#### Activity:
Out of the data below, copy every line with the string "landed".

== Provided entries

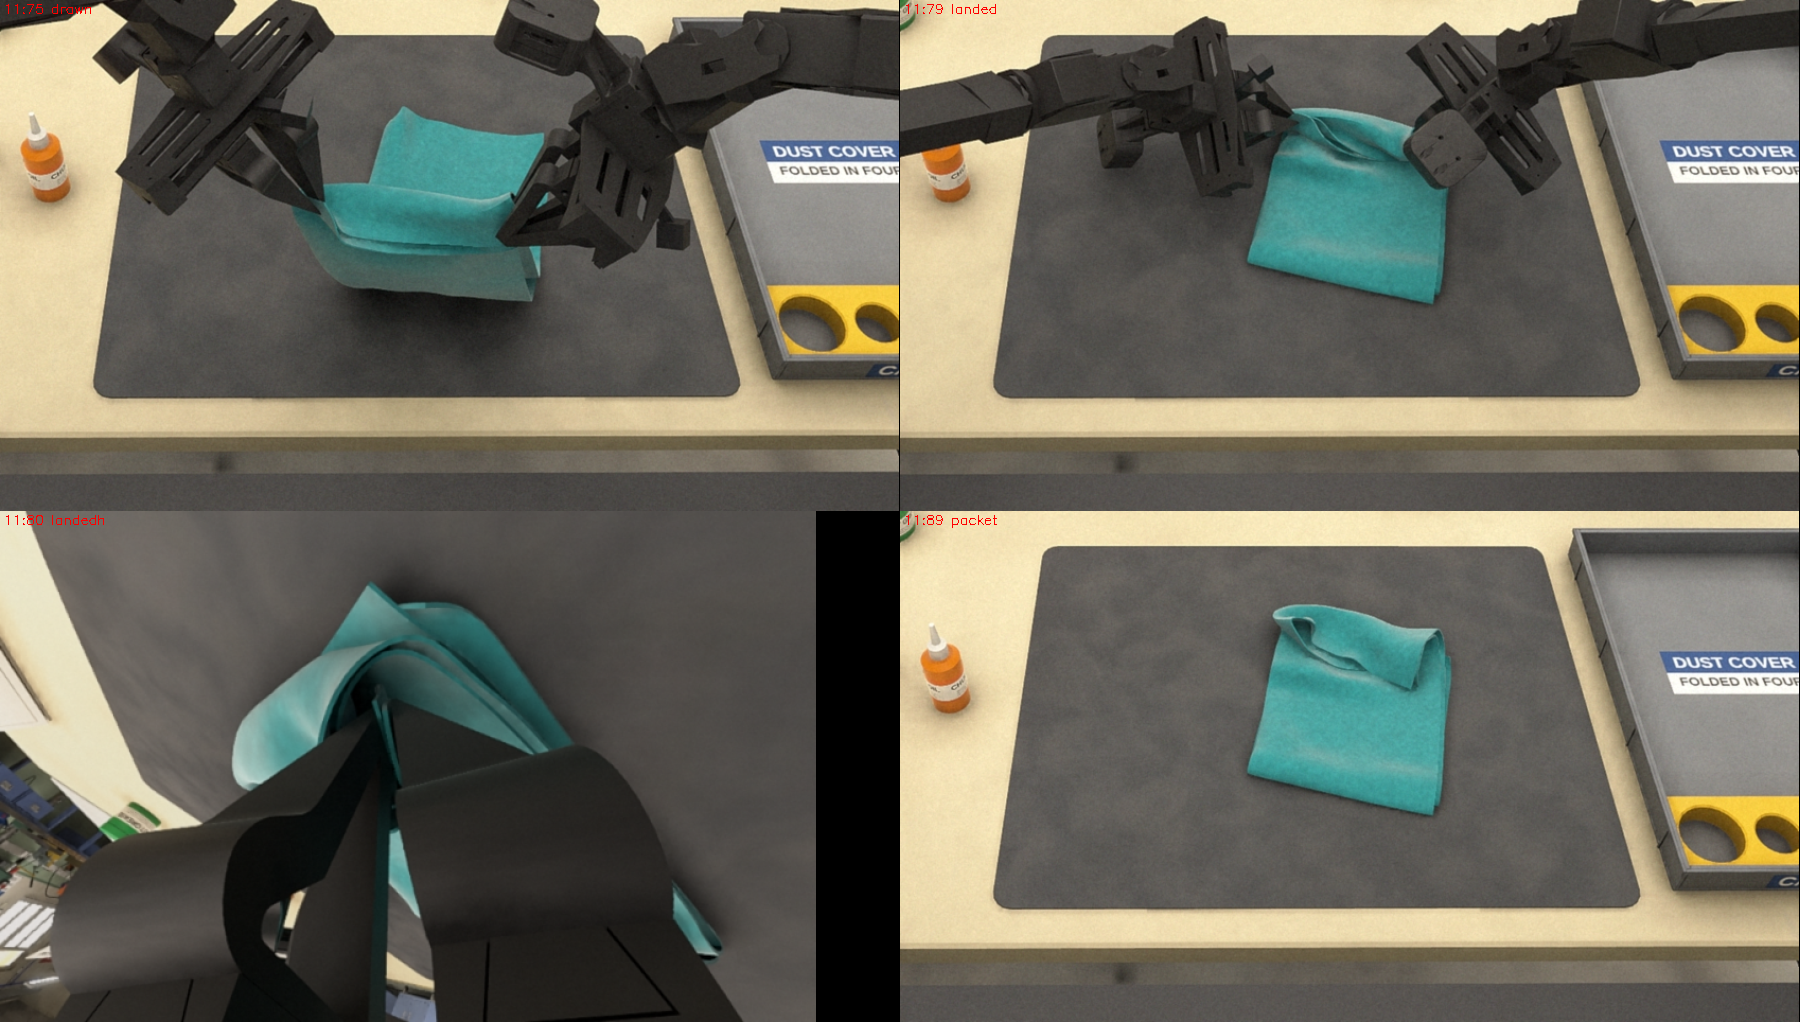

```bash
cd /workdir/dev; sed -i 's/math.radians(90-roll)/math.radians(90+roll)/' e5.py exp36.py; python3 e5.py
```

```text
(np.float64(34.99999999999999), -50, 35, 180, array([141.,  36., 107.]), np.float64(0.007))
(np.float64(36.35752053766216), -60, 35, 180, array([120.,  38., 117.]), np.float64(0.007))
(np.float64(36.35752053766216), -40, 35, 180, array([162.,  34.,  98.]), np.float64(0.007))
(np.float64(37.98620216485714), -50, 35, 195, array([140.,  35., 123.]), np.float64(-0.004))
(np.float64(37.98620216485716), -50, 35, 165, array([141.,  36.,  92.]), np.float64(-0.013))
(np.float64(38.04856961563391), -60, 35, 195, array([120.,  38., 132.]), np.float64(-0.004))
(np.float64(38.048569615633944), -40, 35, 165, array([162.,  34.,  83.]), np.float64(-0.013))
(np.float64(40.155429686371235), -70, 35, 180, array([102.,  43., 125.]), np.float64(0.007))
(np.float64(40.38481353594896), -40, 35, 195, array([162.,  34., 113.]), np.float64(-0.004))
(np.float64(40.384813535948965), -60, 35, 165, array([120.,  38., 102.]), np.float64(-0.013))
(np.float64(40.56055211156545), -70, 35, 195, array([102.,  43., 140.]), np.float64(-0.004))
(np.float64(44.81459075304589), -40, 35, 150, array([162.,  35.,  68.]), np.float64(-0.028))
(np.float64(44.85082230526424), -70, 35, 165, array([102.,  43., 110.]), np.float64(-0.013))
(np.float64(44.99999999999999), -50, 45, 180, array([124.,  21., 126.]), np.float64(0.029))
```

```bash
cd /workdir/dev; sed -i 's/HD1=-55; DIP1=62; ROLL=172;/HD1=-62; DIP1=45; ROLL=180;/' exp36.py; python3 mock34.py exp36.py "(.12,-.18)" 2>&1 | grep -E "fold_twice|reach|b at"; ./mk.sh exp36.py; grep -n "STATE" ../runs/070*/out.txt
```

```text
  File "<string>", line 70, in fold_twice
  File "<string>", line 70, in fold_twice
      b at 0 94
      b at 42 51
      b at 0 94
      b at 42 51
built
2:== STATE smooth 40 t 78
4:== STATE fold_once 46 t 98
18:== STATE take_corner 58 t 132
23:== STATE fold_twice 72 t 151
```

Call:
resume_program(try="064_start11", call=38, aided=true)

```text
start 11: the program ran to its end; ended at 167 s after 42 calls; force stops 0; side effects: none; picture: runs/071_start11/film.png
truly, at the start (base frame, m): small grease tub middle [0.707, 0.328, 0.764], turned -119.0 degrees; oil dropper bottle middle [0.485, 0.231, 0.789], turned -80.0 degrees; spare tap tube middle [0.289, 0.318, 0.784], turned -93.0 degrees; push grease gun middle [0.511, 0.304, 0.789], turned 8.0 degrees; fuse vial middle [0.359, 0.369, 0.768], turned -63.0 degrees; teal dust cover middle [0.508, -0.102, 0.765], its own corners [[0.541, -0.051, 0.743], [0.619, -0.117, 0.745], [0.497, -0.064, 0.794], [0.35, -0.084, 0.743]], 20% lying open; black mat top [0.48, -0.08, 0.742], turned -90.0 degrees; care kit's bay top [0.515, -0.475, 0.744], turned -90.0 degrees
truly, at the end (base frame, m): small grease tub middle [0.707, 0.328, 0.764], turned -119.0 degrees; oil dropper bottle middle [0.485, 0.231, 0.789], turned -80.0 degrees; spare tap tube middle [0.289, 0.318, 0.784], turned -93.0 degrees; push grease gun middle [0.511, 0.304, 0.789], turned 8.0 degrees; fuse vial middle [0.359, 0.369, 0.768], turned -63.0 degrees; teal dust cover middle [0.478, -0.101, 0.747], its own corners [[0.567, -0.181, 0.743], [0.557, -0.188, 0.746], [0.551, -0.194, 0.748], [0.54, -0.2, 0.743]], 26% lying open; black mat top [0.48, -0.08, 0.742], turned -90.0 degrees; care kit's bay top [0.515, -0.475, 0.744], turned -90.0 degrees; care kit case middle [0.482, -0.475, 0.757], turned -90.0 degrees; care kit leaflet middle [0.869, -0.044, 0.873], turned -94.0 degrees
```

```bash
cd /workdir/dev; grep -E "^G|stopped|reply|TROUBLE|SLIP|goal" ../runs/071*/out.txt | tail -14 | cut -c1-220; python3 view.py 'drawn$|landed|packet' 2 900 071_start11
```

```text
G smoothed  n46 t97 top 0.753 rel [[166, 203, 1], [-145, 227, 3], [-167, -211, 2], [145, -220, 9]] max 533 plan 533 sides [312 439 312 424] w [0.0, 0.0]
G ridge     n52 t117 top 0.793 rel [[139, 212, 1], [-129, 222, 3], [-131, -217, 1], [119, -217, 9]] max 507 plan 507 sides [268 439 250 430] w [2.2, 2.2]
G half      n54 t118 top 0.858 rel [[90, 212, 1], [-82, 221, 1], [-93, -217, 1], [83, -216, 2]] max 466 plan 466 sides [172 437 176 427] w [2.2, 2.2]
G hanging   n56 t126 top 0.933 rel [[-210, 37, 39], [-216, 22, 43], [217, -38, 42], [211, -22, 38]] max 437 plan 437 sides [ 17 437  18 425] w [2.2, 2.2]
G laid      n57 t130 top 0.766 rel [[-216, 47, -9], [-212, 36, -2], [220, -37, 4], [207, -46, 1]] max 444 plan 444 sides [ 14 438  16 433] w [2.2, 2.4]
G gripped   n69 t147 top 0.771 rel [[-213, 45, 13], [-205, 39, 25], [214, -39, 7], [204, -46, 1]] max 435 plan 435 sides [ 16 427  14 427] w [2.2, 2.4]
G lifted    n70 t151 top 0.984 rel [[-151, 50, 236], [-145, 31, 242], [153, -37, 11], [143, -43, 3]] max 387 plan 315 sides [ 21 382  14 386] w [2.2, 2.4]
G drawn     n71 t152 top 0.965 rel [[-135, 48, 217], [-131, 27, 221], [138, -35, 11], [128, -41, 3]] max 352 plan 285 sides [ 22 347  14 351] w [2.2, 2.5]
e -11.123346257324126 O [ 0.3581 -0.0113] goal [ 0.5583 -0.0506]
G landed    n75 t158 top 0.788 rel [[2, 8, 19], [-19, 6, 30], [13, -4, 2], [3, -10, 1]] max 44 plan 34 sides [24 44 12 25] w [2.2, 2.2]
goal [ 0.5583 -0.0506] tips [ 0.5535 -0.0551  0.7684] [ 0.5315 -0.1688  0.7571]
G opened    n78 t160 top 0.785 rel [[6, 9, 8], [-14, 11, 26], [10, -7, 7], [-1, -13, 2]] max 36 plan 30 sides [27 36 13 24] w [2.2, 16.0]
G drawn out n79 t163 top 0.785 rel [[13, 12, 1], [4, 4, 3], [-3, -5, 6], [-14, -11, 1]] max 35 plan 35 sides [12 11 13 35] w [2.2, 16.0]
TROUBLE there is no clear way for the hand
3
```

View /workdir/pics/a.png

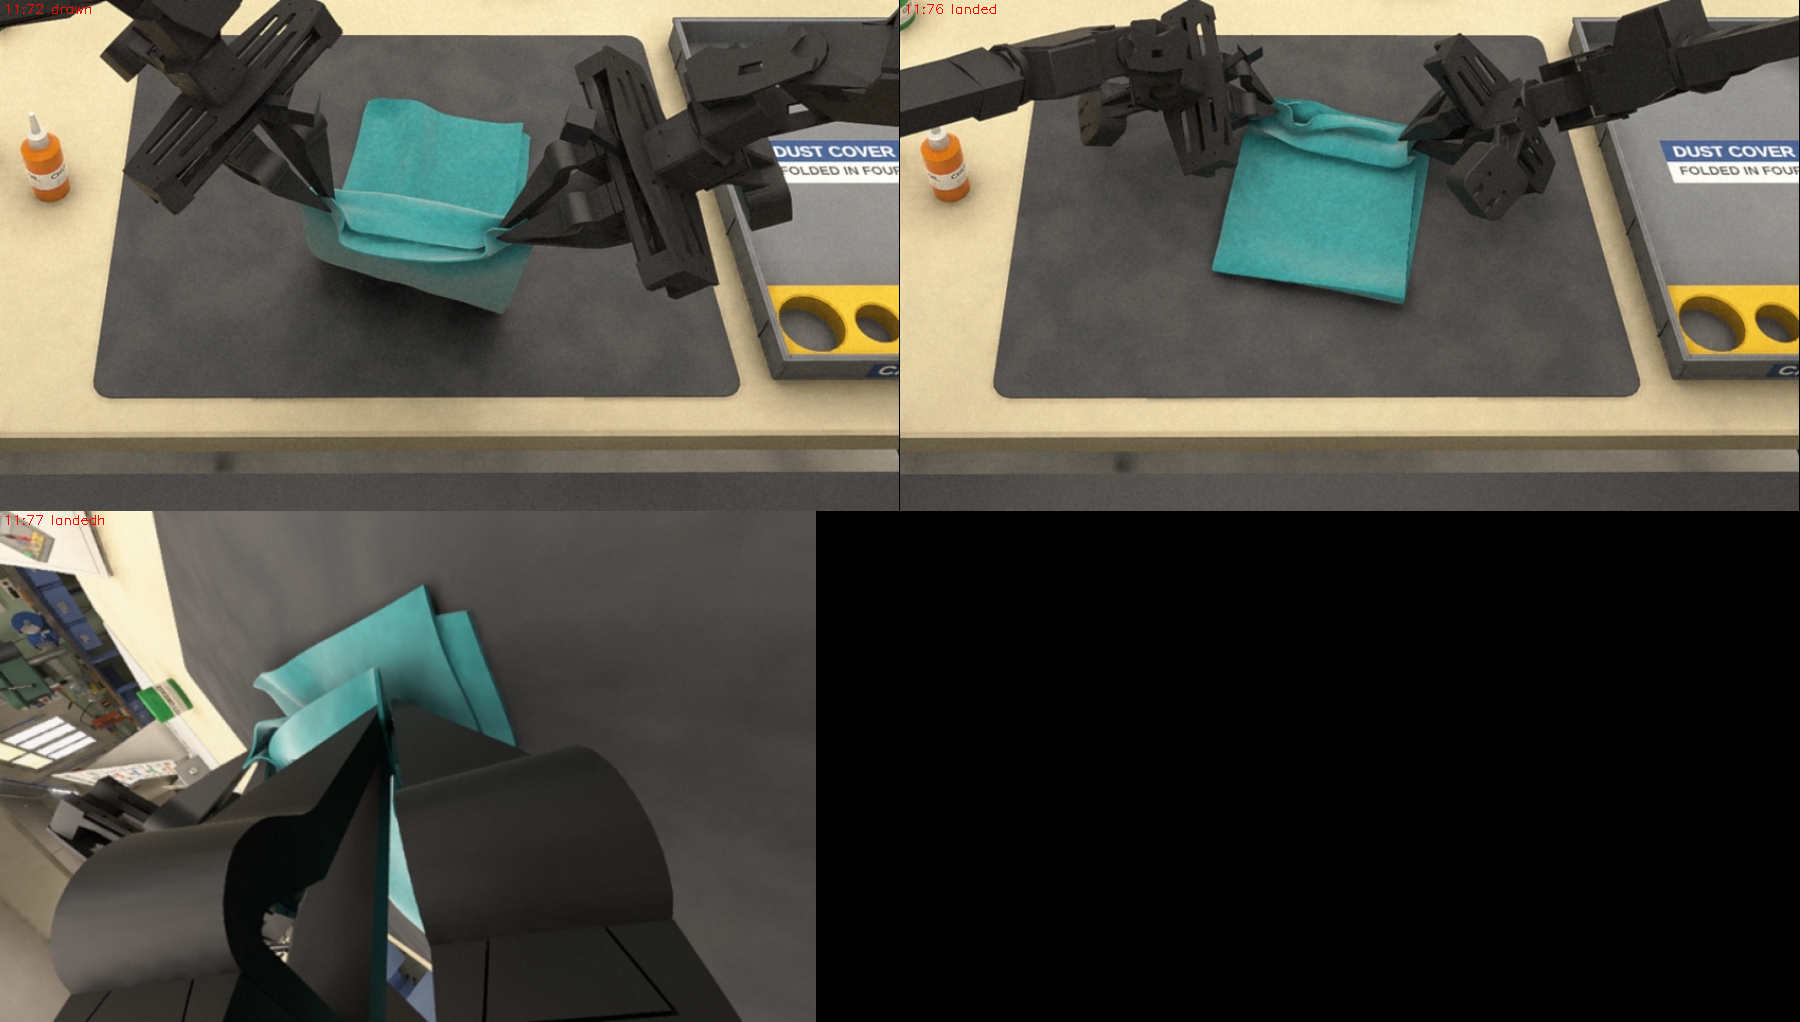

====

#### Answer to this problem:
cd /workdir/dev; grep -E "^G|stopped|reply|TROUBLE|SLIP|goal" ../runs/071*/out.txt | tail -14 | cut -c1-220; python3 view.py 'drawn$|landed|packet' 2 900 071_start11
G landed    n75 t158 top 0.788 rel [[2, 8, 19], [-19, 6, 30], [13, -4, 2], [3, -10, 1]] max 44 plan 34 sides [24 44 12 25] w [2.2, 2.2]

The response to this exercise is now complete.